Intent-to-treat leukemia remission by CD19 CAR T cells of defined formulation and dose in children and young adults

Abstract

Transitioning CD19-directed chimeric antigen receptor (CAR) T cells from early-phase trials in relapsed patients to a viable therapeutic approach with predictable efficacy and low toxicity for broad application among patients with high unmet need is currently complicated by product heterogeneity resulting from transduction of undefined T-cell mixtures, variability of transgene expression, and terminal differentiation of cells at the end of culture.
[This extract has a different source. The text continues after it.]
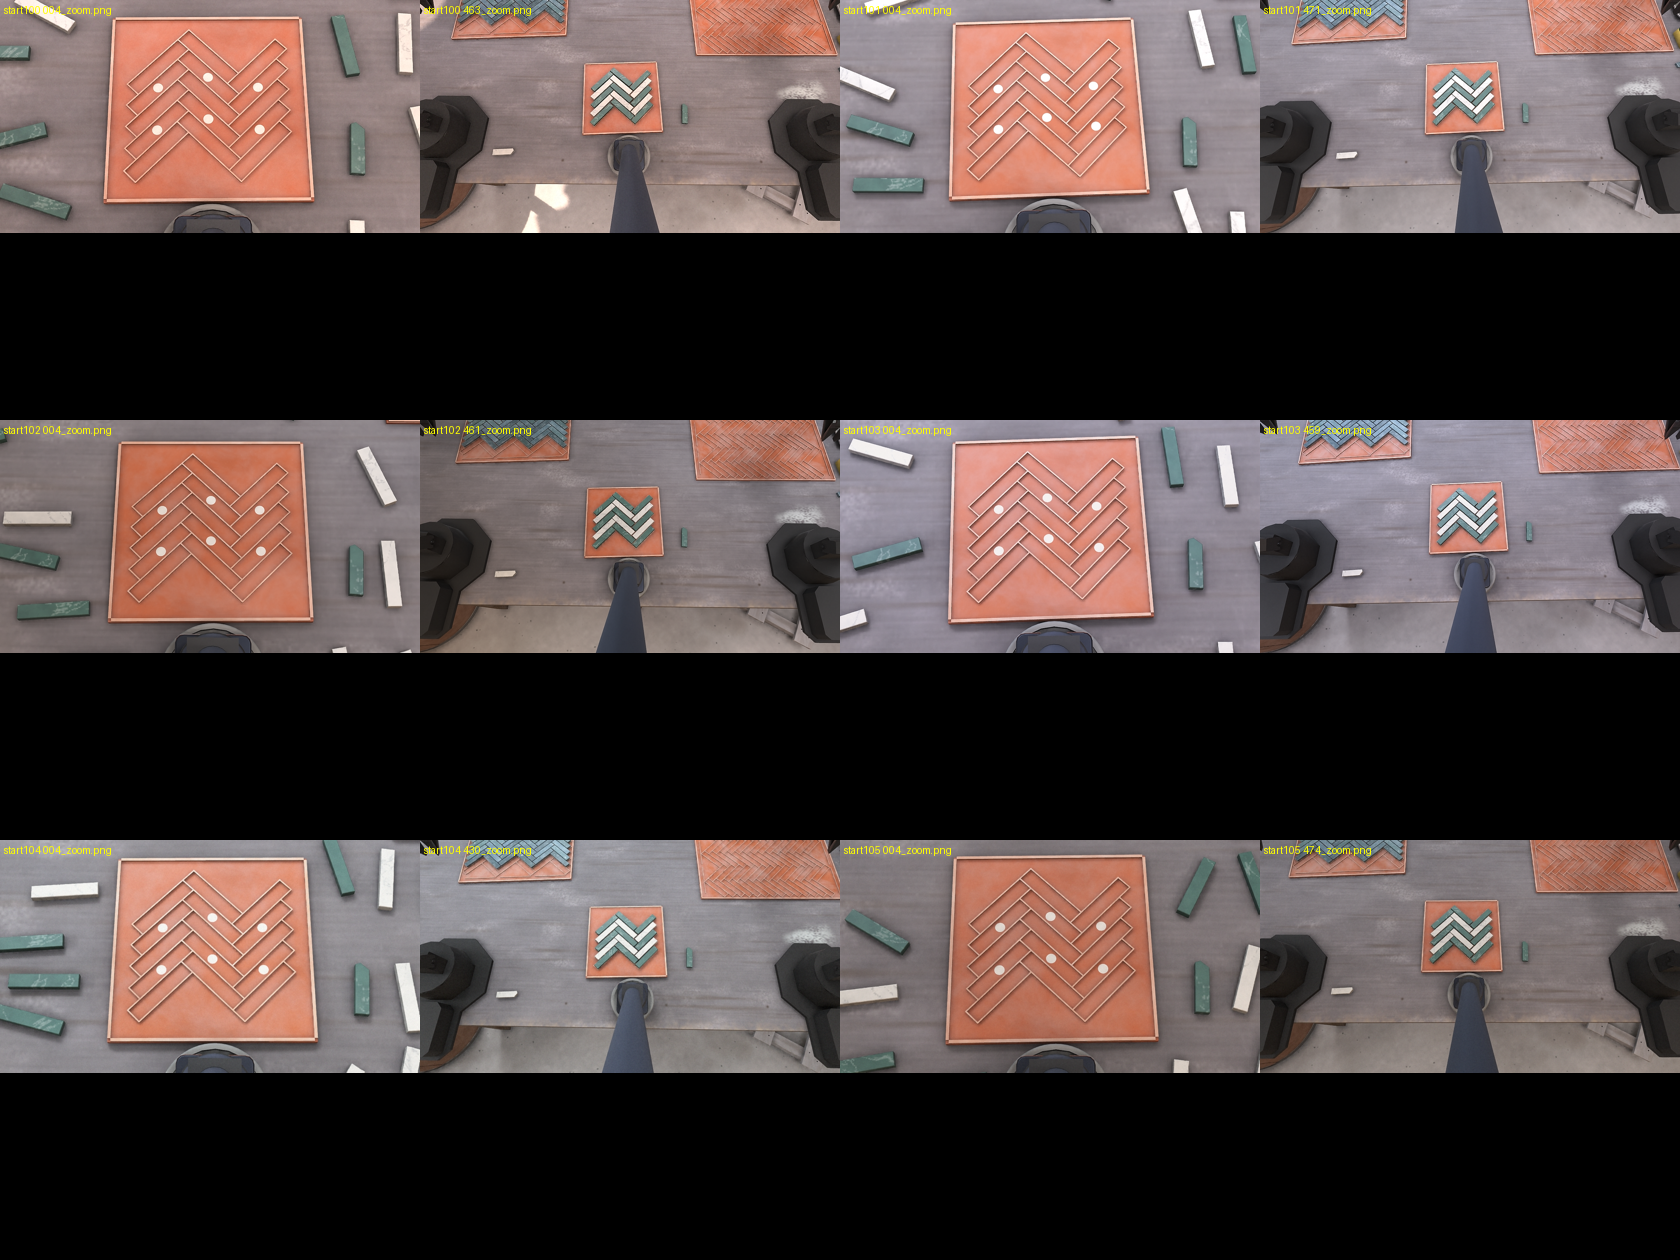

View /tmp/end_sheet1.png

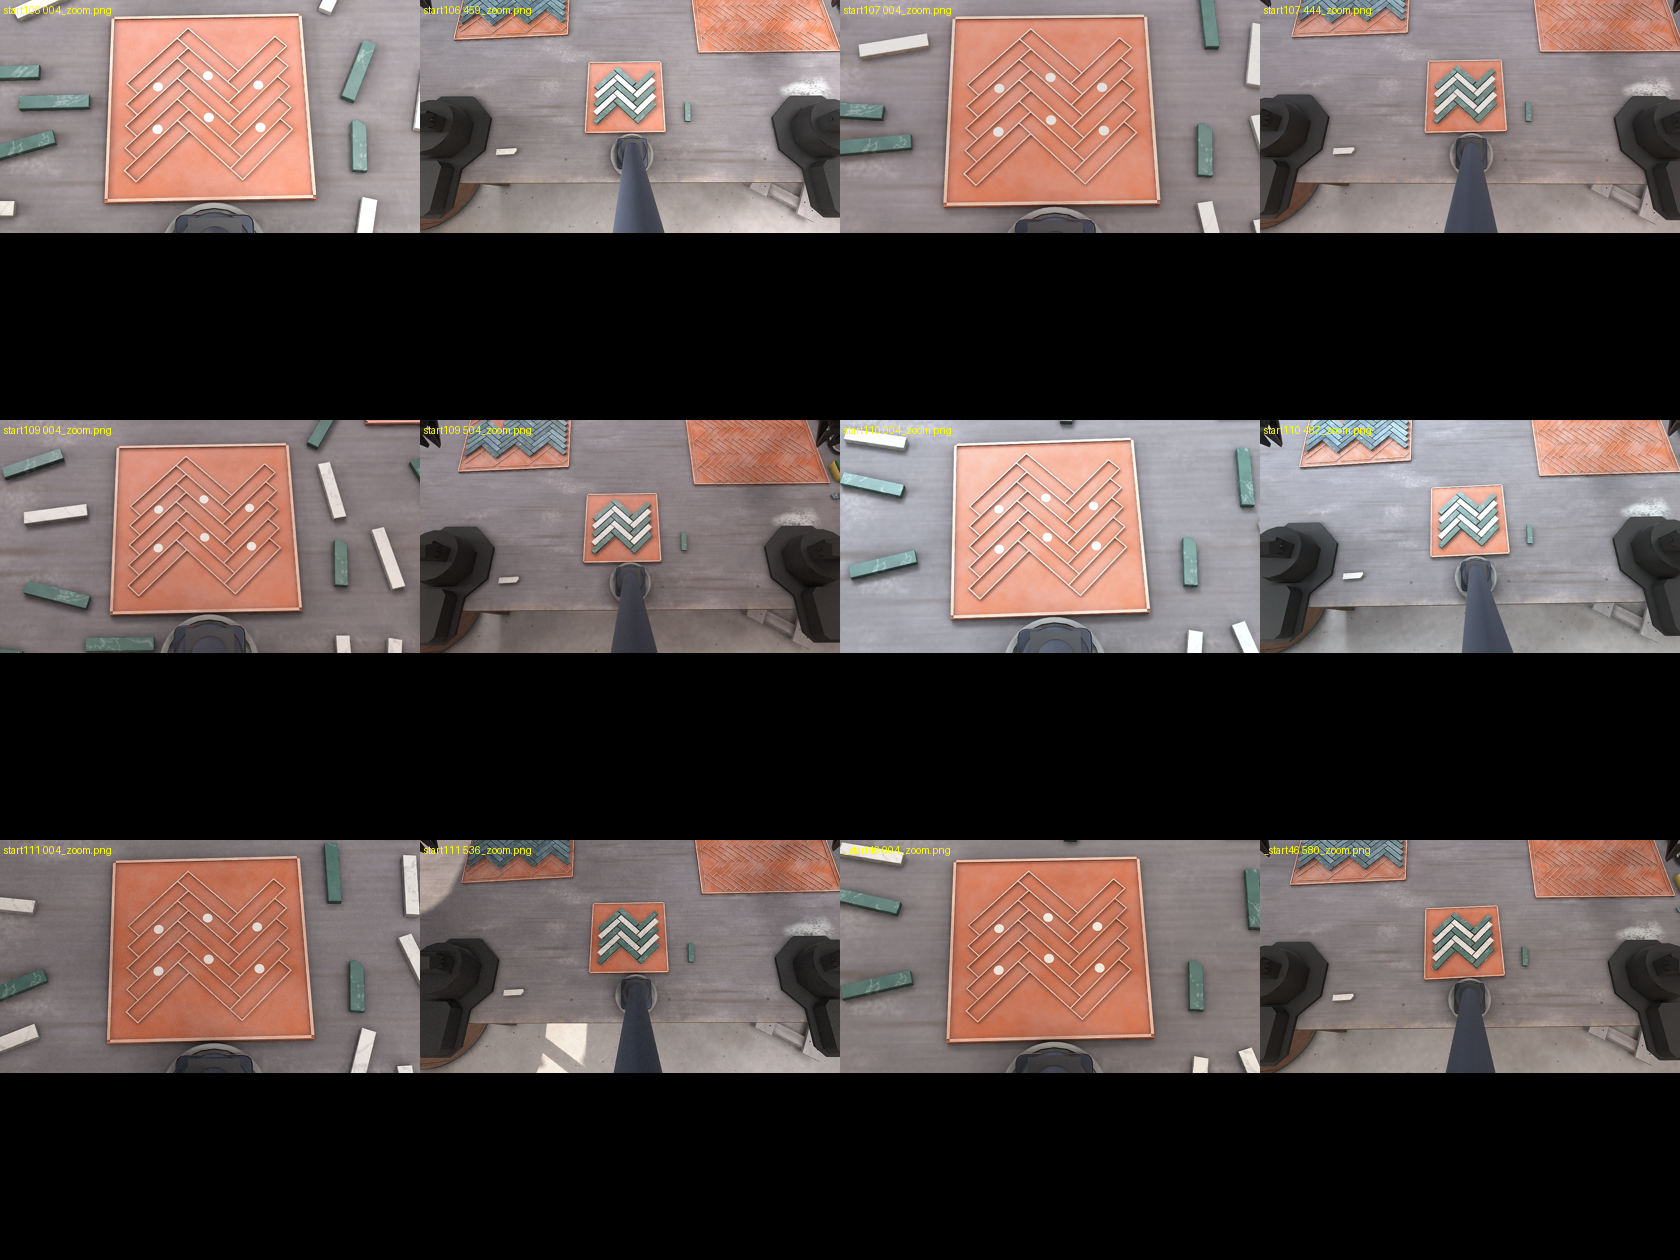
A phase 1 trial of 45 children and young adults with relapsed or refractory B-lineage acute lymphoblastic leukemia was conducted using a CD19 CAR product of defined CD4/CD8 composition, uniform CAR expression, and limited effector differentiation. Products meeting all defined specifications occurred in 93% of enrolled patients. The maximum tolerated dose was 106 CAR T cells per kg, and there were no deaths or instances of cerebral edema attributable to product toxicity. The overall intent-to-treat minimal residual disease-negative (MRD-) remission rate for this phase 1 study was 89%. The MRD- remission rate was 93% in patients who received a CAR T-cell product and 100% in the subset of patients who received fludarabine and cyclophosphamide lymphodepletion. Twenty-three percent of patients developed reversible severe cytokine release syndrome and/or reversible severe neurotoxicity. These data demonstrate that manufacturing a defined-composition CD19 CAR T cell identifies an optimal cell dose with highly potent antitumor activity and a tolerable adverse effect profile in a cohort of patients with an otherwise poor prognosis. This trial was registered at www.clinicaltrials.gov as #NCT02028455.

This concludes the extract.